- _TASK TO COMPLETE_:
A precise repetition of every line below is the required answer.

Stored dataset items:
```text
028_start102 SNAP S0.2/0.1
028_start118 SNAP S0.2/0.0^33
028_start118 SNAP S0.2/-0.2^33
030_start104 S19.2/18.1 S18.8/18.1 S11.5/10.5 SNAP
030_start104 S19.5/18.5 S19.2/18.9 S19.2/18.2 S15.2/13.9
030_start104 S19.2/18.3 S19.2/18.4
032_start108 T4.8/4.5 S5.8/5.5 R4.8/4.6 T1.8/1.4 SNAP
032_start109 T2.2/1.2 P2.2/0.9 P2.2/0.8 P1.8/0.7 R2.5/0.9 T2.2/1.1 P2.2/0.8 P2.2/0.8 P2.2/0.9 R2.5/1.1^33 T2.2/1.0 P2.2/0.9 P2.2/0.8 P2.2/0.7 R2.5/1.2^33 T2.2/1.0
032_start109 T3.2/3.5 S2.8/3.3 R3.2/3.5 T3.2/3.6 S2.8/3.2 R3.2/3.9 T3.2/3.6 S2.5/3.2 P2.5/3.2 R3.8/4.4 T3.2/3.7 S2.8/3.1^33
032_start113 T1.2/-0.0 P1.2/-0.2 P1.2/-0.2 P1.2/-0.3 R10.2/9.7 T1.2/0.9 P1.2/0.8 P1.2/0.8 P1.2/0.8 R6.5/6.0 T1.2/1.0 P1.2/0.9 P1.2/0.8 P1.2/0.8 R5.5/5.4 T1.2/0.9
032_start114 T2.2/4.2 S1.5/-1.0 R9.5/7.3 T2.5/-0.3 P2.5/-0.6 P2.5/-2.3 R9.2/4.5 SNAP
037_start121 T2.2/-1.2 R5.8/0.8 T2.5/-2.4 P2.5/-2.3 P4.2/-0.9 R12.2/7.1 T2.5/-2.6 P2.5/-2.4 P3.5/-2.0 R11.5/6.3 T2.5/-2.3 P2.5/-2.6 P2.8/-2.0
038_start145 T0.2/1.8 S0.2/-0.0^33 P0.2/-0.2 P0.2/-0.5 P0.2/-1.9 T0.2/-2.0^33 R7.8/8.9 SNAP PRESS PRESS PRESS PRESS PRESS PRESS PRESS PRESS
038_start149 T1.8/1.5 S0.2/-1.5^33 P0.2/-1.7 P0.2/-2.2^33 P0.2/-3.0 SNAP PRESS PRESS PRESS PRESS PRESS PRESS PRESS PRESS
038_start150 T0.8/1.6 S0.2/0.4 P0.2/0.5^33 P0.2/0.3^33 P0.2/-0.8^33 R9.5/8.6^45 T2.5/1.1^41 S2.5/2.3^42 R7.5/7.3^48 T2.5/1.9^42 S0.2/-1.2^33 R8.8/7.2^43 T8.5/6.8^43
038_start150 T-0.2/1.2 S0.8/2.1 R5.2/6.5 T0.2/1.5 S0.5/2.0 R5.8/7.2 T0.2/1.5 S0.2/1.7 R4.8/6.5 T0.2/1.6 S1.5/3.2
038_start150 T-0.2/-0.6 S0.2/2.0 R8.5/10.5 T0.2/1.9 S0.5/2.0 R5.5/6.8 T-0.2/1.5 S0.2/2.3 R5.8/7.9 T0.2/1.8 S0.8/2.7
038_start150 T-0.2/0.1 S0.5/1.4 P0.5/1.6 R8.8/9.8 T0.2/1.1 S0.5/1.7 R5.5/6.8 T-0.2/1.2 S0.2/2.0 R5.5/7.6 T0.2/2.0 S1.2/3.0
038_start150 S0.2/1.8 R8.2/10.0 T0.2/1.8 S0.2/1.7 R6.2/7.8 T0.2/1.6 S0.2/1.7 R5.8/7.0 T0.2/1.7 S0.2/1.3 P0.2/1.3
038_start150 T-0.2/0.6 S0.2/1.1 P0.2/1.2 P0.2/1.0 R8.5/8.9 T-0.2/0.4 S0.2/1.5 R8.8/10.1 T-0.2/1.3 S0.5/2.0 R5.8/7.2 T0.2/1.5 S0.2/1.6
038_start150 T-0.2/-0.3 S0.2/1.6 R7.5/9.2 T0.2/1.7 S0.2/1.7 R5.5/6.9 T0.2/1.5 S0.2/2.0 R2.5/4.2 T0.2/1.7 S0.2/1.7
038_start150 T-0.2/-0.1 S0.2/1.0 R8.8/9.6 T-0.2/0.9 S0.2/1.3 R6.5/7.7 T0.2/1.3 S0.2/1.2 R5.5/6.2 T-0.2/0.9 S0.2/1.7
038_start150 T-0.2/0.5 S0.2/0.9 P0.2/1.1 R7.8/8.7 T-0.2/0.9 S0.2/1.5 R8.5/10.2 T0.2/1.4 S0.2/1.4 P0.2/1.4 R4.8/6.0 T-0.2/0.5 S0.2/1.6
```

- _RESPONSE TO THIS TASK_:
```text
028_start102 SNAP S0.2/0.1
028_start118 SNAP S0.2/0.0^33
028_start118 SNAP S0.2/-0.2^33
030_start104 S19.2/18.1 S18.8/18.1 S11.5/10.5 SNAP
030_start104 S19.5/18.5 S19.2/18.9 S19.2/18.2 S15.2/13.9
030_start104 S19.2/18.3 S19.2/18.4
032_start108 T4.8/4.5 S5.8/5.5 R4.8/4.6 T1.8/1.4 SNAP
032_start109 T2.2/1.2 P2.2/0.9 P2.2/0.8 P1.8/0.7 R2.5/0.9 T2.2/1.1 P2.2/0.8 P2.2/0.8 P2.2/0.9 R2.5/1.1^33 T2.2/1.0 P2.2/0.9 P2.2/0.8 P2.2/0.7 R2.5/1.2^33 T2.2/1.0
032_start109 T3.2/3.5 S2.8/3.3 R3.2/3.5 T3.2/3.6 S2.8/3.2 R3.2/3.9 T3.2/3.6 S2.5/3.2 P2.5/3.2 R3.8/4.4 T3.2/3.7 S2.8/3.1^33
032_start113 T1.2/-0.0 P1.2/-0.2 P1.2/-0.2 P1.2/-0.3 R10.2/9.7 T1.2/0.9 P1.2/0.8 P1.2/0.8 P1.2/0.8 R6.5/6.0 T1.2/1.0 P1.2/0.9 P1.2/0.8 P1.2/0.8 R5.5/5.4 T1.2/0.9
032_start114 T2.2/4.2 S1.5/-1.0 R9.5/7.3 T2.5/-0.3 P2.5/-0.6 P2.5/-2.3 R9.2/4.5 SNAP
037_start121 T2.2/-1.2 R5.8/0.8 T2.5/-2.4 P2.5/-2.3 P4.2/-0.9 R12.2/7.1 T2.5/-2.6 P2.5/-2.4 P3.5/-2.0 R11.5/6.3 T2.5/-2.3 P2.5/-2.6 P2.8/-2.0
038_start145 T0.2/1.8 S0.2/-0.0^33 P0.2/-0.2 P0.2/-0.5 P0.2/-1.9 T0.2/-2.0^33 R7.8/8.9 SNAP PRESS PRESS PRESS PRESS PRESS PRESS PRESS PRESS
038_start149 T1.8/1.5 S0.2/-1.5^33 P0.2/-1.7 P0.2/-2.2^33 P0.2/-3.0 SNAP PRESS PRESS PRESS PRESS PRESS PRESS PRESS PRESS
038_start150 T0.8/1.6 S0.2/0.4 P0.2/0.5^33 P0.2/0.3^33 P0.2/-0.8^33 R9.5/8.6^45 T2.5/1.1^41 S2.5/2.3^42 R7.5/7.3^48 T2.5/1.9^42 S0.2/-1.2^33 R8.8/7.2^43 T8.5/6.8^43
038_start150 T-0.2/1.2 S0.8/2.1 R5.2/6.5 T0.2/1.5 S0.5/2.0 R5.8/7.2 T0.2/1.5 S0.2/1.7 R4.8/6.5 T0.2/1.6 S1.5/3.2
038_start150 T-0.2/-0.6 S0.2/2.0 R8.5/10.5 T0.2/1.9 S0.5/2.0 R5.5/6.8 T-0.2/1.5 S0.2/2.3 R5.8/7.9 T0.2/1.8 S0.8/2.7
038_start150 T-0.2/0.1 S0.5/1.4 P0.5/1.6 R8.8/9.8 T0.2/1.1 S0.5/1.7 R5.5/6.8 T-0.2/1.2 S0.2/2.0 R5.5/7.6 T0.2/2.0 S1.2/3.0
038_start150 S0.2/1.8 R8.2/10.0 T0.2/1.8 S0.2/1.7 R6.2/7.8 T0.2/1.6 S0.2/1.7 R5.8/7.0 T0.2/1.7 S0.2/1.3 P0.2/1.3
038_start150 T-0.2/0.6 S0.2/1.1 P0.2/1.2 P0.2/1.0 R8.5/8.9 T-0.2/0.4 S0.2/1.5 R8.8/10.1 T-0.2/1.3 S0.5/2.0 R5.8/7.2 T0.2/1.5 S0.2/1.6
038_start150 T-0.2/-0.3 S0.2/1.6 R7.5/9.2 T0.2/1.7 S0.2/1.7 R5.5/6.9 T0.2/1.5 S0.2/2.0 R2.5/4.2 T0.2/1.7 S0.2/1.7
038_start150 T-0.2/-0.1 S0.2/1.0 R8.8/9.6 T-0.2/0.9 S0.2/1.3 R6.5/7.7 T0.2/1.3 S0.2/1.2 R5.5/6.2 T-0.2/0.9 S0.2/1.7
038_start150 T-0.2/0.5 S0.2/0.9 P0.2/1.1 R7.8/8.7 T-0.2/0.9 S0.2/1.5 R8.5/10.2 T0.2/1.4 S0.2/1.4 P0.2/1.4 R4.8/6.0 T-0.2/0.5 S0.2/1.6
```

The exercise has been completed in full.